One year ago today was Lilah's "due date." When the day came and went with not a single sign of her arrival, I was in a tizzy. We were having unusually hot weather in Vancouver and my ankles were the size of watermelons, but the physical discomfort (which wasn't terrible, compared to what some of my friends have gone through during the final weeks of pregnancy) was nothing compared to the anxiety of not knowing what was going to happen and when. And the frustration that it wasn't happening when it was "supposed to." I just wanted my little tenant to vacate so that I could have my body back and, more importantly, so that I could hold her in my arms. I just wanted to get this party started, already!
Now I think back and wonder why I was in such a rush. Things were a million times harder once she was born, and the truth of the matter is that, even once Lilah was on the outside, my body still wasn't my own. I was still her sole source of sustenance, and she spent most of those first couple months attached to me anyway - just at nip level rather than belly button level. And having her attached to the outside of me didn't make things any cooler during the second heatwave that hit when she was three weeks old.
If I could go back and relive it, knowing what I know now, I wouldn't stress about the bonus ten days Lilah spent on the inside. I'd enjoy the "me time," read a ton of books and trashy magazines, sleep in till 11 am, and spend entire days at the spa.

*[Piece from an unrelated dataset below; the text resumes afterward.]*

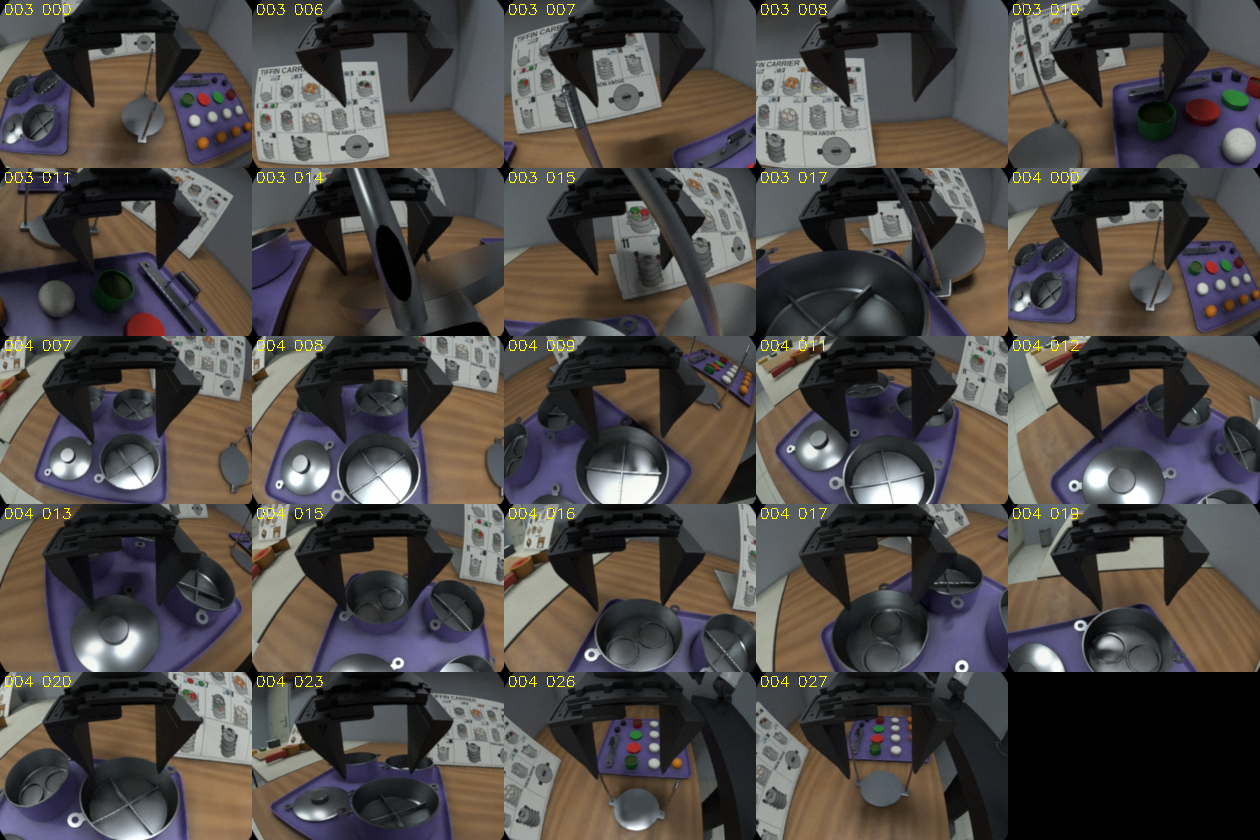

I am not a patient person by nature, but Lilah's helping me work on that. Today marks the first anniversary of our very first lesson in patience, and apparently I'm being tested on what I have learned. (Molars, growth spurt, just plain tired, or all of the above - who knows?)
One year ago today, I was a sweaty, hormonal, moody, sobbing mess. (Okay, well, some things never change, but at least today I'm not the one sobbing.)
If anyone has any secrets about how to achieve a Zen state in the face of impatience and frustration, I'd love to hear 'em!